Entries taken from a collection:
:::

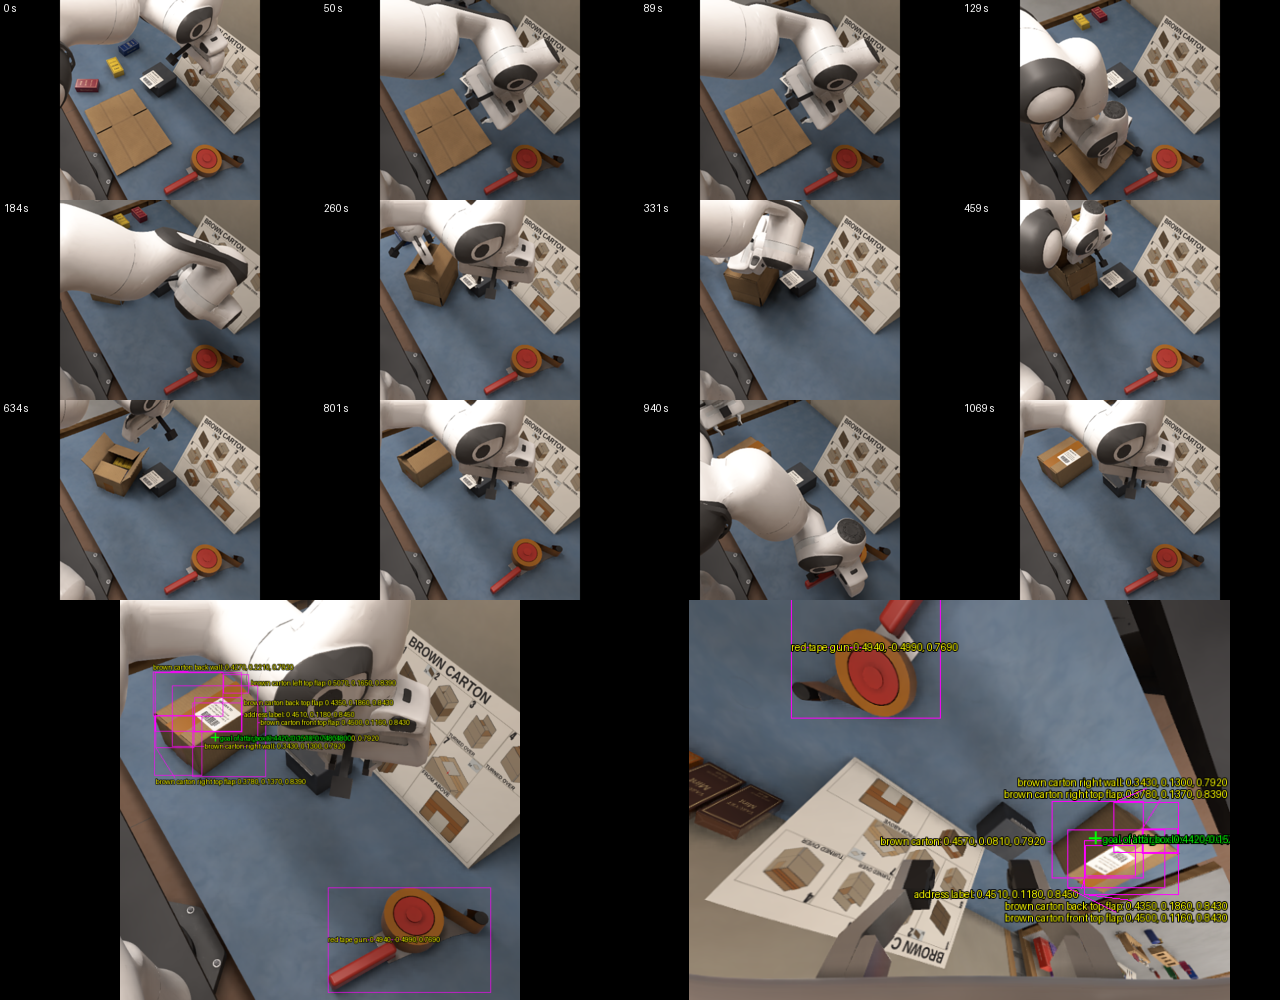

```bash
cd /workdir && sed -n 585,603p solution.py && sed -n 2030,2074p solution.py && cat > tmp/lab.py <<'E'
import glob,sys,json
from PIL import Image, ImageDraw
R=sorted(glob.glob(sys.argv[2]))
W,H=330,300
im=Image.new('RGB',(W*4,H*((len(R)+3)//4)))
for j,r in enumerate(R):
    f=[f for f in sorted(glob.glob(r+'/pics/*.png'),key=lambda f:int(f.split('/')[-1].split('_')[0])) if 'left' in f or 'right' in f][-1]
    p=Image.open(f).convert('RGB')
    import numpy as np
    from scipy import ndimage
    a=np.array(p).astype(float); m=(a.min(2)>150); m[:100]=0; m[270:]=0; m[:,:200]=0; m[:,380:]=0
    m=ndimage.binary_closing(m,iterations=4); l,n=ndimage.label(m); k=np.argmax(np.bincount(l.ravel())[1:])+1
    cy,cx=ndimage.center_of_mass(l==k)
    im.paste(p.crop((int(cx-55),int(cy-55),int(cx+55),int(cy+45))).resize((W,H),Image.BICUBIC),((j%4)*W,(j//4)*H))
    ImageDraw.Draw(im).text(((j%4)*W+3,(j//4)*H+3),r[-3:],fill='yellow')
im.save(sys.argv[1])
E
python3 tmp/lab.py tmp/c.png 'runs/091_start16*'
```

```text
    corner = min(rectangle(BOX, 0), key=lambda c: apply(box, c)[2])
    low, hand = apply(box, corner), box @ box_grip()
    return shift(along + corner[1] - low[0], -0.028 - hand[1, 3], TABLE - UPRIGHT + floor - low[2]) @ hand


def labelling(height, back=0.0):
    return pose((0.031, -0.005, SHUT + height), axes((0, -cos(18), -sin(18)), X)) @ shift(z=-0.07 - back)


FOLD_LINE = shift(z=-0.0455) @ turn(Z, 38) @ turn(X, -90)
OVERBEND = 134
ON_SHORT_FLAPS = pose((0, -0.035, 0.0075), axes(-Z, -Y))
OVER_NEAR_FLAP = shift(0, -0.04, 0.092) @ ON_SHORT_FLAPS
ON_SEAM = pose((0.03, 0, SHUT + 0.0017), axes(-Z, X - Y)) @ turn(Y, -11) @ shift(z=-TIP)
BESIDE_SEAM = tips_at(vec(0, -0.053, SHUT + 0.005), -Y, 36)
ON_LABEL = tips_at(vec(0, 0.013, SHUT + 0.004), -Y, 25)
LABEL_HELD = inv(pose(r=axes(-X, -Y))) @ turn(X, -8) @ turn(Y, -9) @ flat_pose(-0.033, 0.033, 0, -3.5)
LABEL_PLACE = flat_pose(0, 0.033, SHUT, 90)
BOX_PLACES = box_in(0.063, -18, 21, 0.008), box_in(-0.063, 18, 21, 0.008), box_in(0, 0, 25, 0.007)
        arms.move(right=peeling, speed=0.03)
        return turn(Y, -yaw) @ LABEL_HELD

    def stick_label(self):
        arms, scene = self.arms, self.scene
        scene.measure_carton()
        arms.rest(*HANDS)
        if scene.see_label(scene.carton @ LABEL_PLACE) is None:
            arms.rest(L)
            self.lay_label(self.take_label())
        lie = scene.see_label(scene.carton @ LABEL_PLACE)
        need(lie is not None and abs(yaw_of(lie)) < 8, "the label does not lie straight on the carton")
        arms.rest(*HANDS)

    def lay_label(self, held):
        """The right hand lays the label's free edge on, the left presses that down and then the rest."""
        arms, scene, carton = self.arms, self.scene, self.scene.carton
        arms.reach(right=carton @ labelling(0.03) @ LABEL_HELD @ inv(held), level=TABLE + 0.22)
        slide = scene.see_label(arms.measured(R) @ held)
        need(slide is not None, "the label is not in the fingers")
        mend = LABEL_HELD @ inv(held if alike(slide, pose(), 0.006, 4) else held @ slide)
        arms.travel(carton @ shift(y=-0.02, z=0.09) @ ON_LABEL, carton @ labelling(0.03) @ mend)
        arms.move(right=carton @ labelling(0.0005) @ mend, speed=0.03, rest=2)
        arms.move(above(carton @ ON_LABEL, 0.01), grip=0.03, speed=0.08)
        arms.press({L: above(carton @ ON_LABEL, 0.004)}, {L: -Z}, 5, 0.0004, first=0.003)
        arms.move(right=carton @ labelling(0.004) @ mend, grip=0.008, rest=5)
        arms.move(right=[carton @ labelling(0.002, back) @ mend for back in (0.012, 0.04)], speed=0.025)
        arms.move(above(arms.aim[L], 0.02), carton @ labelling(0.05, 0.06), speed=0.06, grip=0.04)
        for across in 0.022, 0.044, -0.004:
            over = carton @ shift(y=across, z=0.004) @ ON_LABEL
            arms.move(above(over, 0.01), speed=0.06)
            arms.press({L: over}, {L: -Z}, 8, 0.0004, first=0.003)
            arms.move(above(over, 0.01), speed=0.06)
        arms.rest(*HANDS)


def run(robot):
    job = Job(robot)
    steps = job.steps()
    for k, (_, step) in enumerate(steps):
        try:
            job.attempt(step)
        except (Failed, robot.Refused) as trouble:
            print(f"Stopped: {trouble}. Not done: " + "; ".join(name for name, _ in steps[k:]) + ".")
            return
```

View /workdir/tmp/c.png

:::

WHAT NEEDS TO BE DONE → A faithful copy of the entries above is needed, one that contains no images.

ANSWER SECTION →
```bash
cd /workdir && sed -n 585,603p solution.py && sed -n 2030,2074p solution.py && cat > tmp/lab.py <<'E'
import glob,sys,json
from PIL import Image, ImageDraw
R=sorted(glob.glob(sys.argv[2]))
W,H=330,300
im=Image.new('RGB',(W*4,H*((len(R)+3)//4)))
for j,r in enumerate(R):
    f=[f for f in sorted(glob.glob(r+'/pics/*.png'),key=lambda f:int(f.split('/')[-1].split('_')[0])) if 'left' in f or 'right' in f][-1]
    p=Image.open(f).convert('RGB')
    import numpy as np
    from scipy import ndimage
    a=np.array(p).astype(float); m=(a.min(2)>150); m[:100]=0; m[270:]=0; m[:,:200]=0; m[:,380:]=0
    m=ndimage.binary_closing(m,iterations=4); l,n=ndimage.label(m); k=np.argmax(np.bincount(l.ravel())[1:])+1
    cy,cx=ndimage.center_of_mass(l==k)
    im.paste(p.crop((int(cx-55),int(cy-55),int(cx+55),int(cy+45))).resize((W,H),Image.BICUBIC),((j%4)*W,(j//4)*H))
    ImageDraw.Draw(im).text(((j%4)*W+3,(j//4)*H+3),r[-3:],fill='yellow')
im.save(sys.argv[1])
E
python3 tmp/lab.py tmp/c.png 'runs/091_start16*'
```

```text
    corner = min(rectangle(BOX, 0), key=lambda c: apply(box, c)[2])
    low, hand = apply(box, corner), box @ box_grip()
    return shift(along + corner[1] - low[0], -0.028 - hand[1, 3], TABLE - UPRIGHT + floor - low[2]) @ hand


def labelling(height, back=0.0):
    return pose((0.031, -0.005, SHUT + height), axes((0, -cos(18), -sin(18)), X)) @ shift(z=-0.07 - back)


FOLD_LINE = shift(z=-0.0455) @ turn(Z, 38) @ turn(X, -90)
OVERBEND = 134
ON_SHORT_FLAPS = pose((0, -0.035, 0.0075), axes(-Z, -Y))
OVER_NEAR_FLAP = shift(0, -0.04, 0.092) @ ON_SHORT_FLAPS
ON_SEAM = pose((0.03, 0, SHUT + 0.0017), axes(-Z, X - Y)) @ turn(Y, -11) @ shift(z=-TIP)
BESIDE_SEAM = tips_at(vec(0, -0.053, SHUT + 0.005), -Y, 36)
ON_LABEL = tips_at(vec(0, 0.013, SHUT + 0.004), -Y, 25)
LABEL_HELD = inv(pose(r=axes(-X, -Y))) @ turn(X, -8) @ turn(Y, -9) @ flat_pose(-0.033, 0.033, 0, -3.5)
LABEL_PLACE = flat_pose(0, 0.033, SHUT, 90)
BOX_PLACES = box_in(0.063, -18, 21, 0.008), box_in(-0.063, 18, 21, 0.008), box_in(0, 0, 25, 0.007)
        arms.move(right=peeling, speed=0.03)
        return turn(Y, -yaw) @ LABEL_HELD

    def stick_label(self):
        arms, scene = self.arms, self.scene
        scene.measure_carton()
        arms.rest(*HANDS)
        if scene.see_label(scene.carton @ LABEL_PLACE) is None:
            arms.rest(L)
            self.lay_label(self.take_label())
        lie = scene.see_label(scene.carton @ LABEL_PLACE)
        need(lie is not None and abs(yaw_of(lie)) < 8, "the label does not lie straight on the carton")
        arms.rest(*HANDS)

    def lay_label(self, held):
        """The right hand lays the label's free edge on, the left presses that down and then the rest."""
        arms, scene, carton = self.arms, self.scene, self.scene.carton
        arms.reach(right=carton @ labelling(0.03) @ LABEL_HELD @ inv(held), level=TABLE + 0.22)
        slide = scene.see_label(arms.measured(R) @ held)
        need(slide is not None, "the label is not in the fingers")
        mend = LABEL_HELD @ inv(held if alike(slide, pose(), 0.006, 4) else held @ slide)
        arms.travel(carton @ shift(y=-0.02, z=0.09) @ ON_LABEL, carton @ labelling(0.03) @ mend)
        arms.move(right=carton @ labelling(0.0005) @ mend, speed=0.03, rest=2)
        arms.move(above(carton @ ON_LABEL, 0.01), grip=0.03, speed=0.08)
        arms.press({L: above(carton @ ON_LABEL, 0.004)}, {L: -Z}, 5, 0.0004, first=0.003)
        arms.move(right=carton @ labelling(0.004) @ mend, grip=0.008, rest=5)
        arms.move(right=[carton @ labelling(0.002, back) @ mend for back in (0.012, 0.04)], speed=0.025)
        arms.move(above(arms.aim[L], 0.02), carton @ labelling(0.05, 0.06), speed=0.06, grip=0.04)
        for across in 0.022, 0.044, -0.004:
            over = carton @ shift(y=across, z=0.004) @ ON_LABEL
            arms.move(above(over, 0.01), speed=0.06)
            arms.press({L: over}, {L: -Z}, 8, 0.0004, first=0.003)
            arms.move(above(over, 0.01), speed=0.06)
        arms.rest(*HANDS)


def run(robot):
    job = Job(robot)
    steps = job.steps()
    for k, (_, step) in enumerate(steps):
        try:
            job.attempt(step)
        except (Failed, robot.Refused) as trouble:
            print(f"Stopped: {trouble}. Not done: " + "; ".join(name for name, _ in steps[k:]) + ".")
            return
```

View /workdir/tmp/c.png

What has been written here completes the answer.